The suit is to be brought by the bank or its receiver, and is in the nature of an assessment to make up the deficiency after the assets of the bank are exhausted.

Charter Provisions. Referring back to page 7 of appellee's brief, we call attention to the fact that the case of Payne v. Baldwin, 3 S. & M. 661, cited was appealed to the United States supreme court and reversed. Baldwin v. Payne, 12 Law Ed. 447; Planters Bank v. Sharp, 12 Law Ed. 447.

Watkins & Watkins, for appellees.

Section 59, chapter 124, of the Laws of 1914, became effective March 9, 1914, and is valid and enforceable as to banks in existence at the time of its passage, whether the liability was created before or after the passage of the act.

(A) The state did not contract that the liability of stockholders would not be changed. At the threshold of this argument, we desire to direct the attention of this court to the fact that the liability created by section 59, of the act did not depend upon the bank's becoming a guaranteed bank.

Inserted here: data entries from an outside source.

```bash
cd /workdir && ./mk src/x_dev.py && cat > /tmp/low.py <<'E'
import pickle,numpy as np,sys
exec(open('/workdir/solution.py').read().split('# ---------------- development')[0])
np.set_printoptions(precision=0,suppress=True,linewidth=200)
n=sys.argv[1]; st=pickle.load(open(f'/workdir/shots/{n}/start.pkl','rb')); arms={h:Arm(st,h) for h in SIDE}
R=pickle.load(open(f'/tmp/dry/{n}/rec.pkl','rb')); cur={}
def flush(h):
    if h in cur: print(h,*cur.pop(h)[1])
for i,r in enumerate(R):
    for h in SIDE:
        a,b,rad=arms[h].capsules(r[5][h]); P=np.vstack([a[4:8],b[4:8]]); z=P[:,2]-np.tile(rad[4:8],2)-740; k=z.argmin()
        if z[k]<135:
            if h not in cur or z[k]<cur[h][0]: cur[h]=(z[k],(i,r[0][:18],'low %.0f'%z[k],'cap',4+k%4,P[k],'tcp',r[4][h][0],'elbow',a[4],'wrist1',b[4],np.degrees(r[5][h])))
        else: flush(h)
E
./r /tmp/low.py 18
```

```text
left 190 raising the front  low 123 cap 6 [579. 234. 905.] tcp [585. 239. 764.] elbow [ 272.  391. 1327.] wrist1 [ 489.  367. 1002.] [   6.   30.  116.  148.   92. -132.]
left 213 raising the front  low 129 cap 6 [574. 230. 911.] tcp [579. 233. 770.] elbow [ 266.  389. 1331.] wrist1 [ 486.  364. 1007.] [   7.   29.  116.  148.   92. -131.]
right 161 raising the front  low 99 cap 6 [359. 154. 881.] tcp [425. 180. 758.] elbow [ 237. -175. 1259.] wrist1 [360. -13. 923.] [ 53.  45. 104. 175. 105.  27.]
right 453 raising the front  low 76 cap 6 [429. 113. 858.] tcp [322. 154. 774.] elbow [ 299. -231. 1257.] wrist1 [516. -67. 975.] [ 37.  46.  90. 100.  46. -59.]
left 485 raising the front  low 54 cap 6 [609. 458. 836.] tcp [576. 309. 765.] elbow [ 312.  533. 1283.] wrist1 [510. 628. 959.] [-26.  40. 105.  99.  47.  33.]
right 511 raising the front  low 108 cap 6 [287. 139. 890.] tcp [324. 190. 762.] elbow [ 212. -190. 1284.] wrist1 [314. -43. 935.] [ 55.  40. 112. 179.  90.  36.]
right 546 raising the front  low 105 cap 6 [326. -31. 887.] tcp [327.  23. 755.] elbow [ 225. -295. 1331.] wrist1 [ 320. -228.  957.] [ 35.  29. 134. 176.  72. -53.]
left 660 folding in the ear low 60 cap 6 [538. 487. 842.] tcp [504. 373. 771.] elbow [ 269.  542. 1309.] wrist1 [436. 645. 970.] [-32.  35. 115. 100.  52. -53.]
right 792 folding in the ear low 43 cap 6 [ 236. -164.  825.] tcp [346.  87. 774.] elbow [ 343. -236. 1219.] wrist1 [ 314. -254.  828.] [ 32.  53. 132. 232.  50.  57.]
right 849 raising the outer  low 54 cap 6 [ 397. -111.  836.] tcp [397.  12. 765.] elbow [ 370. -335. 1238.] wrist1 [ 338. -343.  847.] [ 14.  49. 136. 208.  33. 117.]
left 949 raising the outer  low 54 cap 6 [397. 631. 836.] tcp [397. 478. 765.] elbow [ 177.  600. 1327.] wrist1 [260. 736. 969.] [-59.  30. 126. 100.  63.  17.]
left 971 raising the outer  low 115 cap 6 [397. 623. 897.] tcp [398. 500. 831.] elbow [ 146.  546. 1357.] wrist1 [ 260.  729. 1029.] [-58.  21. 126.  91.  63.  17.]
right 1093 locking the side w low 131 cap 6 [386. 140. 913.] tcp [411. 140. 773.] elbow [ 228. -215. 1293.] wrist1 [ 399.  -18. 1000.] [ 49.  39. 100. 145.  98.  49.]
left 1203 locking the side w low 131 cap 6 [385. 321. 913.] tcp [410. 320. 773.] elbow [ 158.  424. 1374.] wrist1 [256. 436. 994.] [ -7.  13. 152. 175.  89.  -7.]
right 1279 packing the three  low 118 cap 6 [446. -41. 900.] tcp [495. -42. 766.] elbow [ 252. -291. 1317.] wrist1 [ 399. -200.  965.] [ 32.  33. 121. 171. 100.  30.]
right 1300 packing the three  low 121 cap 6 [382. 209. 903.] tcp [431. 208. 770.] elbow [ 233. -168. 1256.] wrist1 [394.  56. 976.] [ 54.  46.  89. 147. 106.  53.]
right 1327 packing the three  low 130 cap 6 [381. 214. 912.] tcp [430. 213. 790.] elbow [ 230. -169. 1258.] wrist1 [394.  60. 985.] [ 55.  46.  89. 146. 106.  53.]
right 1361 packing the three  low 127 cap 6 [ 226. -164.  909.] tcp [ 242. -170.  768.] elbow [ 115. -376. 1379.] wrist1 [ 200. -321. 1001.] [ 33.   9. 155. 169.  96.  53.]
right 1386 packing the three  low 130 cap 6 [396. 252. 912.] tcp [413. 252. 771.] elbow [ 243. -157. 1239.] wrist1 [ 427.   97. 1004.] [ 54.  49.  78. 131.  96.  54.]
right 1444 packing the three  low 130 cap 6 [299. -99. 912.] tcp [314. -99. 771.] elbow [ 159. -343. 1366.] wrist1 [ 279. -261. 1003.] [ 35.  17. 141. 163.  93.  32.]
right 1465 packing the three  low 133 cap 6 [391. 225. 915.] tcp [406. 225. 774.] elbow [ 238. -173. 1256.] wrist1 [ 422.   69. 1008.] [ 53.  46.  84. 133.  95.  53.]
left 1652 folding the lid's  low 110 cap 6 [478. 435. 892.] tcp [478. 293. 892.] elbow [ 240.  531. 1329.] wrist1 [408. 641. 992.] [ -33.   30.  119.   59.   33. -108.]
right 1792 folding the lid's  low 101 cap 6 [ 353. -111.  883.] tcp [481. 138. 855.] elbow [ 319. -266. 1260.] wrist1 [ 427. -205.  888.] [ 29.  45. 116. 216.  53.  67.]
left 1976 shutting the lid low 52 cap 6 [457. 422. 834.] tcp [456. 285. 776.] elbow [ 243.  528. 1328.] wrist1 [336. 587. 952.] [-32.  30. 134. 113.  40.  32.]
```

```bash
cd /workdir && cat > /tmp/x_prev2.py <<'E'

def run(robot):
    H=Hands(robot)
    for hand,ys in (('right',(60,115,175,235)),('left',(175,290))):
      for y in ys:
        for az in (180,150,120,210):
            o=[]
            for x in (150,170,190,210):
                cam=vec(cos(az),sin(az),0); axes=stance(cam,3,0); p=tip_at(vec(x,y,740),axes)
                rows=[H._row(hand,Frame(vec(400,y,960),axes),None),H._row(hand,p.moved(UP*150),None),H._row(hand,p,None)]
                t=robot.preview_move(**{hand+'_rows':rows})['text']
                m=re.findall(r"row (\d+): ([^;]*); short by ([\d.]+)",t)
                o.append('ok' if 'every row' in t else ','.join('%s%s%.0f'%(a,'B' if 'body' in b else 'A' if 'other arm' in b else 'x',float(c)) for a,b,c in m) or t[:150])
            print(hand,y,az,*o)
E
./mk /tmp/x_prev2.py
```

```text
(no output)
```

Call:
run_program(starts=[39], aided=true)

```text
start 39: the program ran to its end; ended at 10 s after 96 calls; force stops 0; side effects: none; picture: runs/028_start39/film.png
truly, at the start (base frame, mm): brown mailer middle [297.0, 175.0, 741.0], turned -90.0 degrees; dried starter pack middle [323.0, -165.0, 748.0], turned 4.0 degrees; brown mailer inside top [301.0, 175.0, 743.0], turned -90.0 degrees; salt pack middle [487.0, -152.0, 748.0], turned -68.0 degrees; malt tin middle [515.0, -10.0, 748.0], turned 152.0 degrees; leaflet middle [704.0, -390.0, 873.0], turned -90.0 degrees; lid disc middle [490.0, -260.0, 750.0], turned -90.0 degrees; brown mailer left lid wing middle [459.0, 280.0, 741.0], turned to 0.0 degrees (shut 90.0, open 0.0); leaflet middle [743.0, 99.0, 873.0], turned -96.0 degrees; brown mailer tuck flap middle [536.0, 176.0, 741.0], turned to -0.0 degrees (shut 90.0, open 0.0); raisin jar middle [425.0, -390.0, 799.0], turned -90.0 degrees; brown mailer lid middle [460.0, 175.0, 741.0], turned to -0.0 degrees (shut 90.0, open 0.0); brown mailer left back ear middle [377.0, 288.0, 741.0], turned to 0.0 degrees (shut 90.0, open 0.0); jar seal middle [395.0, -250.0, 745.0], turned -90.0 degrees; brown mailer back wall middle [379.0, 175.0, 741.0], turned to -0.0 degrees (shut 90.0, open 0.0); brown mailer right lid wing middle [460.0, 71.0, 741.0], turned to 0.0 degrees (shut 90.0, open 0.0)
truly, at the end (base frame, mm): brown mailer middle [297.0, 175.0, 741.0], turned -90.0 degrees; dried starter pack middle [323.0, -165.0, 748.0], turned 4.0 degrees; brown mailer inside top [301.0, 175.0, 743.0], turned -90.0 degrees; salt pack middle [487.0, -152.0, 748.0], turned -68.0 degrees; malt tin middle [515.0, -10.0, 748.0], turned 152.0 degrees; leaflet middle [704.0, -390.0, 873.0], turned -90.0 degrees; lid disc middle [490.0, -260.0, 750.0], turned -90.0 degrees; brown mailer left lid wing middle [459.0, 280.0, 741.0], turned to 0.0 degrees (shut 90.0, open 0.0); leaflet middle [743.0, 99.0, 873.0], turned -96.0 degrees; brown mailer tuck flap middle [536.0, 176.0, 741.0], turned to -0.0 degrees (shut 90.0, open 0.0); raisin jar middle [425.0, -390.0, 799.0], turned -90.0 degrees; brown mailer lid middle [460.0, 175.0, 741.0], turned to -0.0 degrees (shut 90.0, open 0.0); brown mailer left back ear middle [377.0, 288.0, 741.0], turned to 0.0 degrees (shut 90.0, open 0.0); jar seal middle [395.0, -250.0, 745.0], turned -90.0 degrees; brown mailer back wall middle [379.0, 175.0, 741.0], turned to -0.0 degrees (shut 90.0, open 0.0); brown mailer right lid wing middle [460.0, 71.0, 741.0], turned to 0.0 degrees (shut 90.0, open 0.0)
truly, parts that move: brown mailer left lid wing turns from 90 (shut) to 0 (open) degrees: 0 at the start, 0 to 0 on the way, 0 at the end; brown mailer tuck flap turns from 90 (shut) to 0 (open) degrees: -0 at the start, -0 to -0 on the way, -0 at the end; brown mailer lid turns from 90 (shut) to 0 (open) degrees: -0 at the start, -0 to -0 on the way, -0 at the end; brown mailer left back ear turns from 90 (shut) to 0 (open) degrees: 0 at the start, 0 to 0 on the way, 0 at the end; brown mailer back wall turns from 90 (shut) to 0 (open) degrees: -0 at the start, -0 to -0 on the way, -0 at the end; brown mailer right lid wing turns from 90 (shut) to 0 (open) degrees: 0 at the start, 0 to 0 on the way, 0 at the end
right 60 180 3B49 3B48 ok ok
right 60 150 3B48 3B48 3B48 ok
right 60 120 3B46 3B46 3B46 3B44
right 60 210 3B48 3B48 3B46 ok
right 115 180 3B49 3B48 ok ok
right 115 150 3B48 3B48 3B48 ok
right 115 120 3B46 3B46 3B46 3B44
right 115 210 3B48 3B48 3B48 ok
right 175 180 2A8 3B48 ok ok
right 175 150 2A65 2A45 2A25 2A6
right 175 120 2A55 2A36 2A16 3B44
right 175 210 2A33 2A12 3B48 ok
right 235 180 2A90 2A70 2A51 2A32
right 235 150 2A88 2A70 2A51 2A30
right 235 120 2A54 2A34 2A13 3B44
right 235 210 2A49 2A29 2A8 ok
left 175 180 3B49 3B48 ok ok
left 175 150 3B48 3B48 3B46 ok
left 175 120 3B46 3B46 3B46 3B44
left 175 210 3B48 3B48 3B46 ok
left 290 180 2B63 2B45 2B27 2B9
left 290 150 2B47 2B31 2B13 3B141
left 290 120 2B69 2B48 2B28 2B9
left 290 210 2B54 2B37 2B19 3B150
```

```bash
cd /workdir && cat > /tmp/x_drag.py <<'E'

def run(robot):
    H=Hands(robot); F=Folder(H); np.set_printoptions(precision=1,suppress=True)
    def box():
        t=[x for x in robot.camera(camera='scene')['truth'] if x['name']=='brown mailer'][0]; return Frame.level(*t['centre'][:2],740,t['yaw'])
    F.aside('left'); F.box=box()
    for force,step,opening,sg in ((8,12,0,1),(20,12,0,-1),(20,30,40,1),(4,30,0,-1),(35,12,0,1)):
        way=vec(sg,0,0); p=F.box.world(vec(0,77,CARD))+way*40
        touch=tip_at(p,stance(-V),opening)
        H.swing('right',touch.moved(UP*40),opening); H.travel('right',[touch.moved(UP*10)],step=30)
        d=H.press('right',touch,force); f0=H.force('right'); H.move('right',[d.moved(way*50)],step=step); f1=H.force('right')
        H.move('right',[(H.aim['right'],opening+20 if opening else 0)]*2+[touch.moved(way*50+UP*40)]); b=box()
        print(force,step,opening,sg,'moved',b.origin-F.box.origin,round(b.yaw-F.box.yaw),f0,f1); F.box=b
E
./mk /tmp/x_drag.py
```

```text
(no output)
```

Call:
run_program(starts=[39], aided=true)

This section became effective March 9, 1914. In other words, from and after March 9, 1914, the stockholders of banks became and were liable to depositors. As to whether any bank became a guaranteed bank was optional up to and including May 15, 1915. See section 45.

(1) Section 59 needs no construction. It says the stockholders of every bank admitted into the guaranty system. The language is plain and...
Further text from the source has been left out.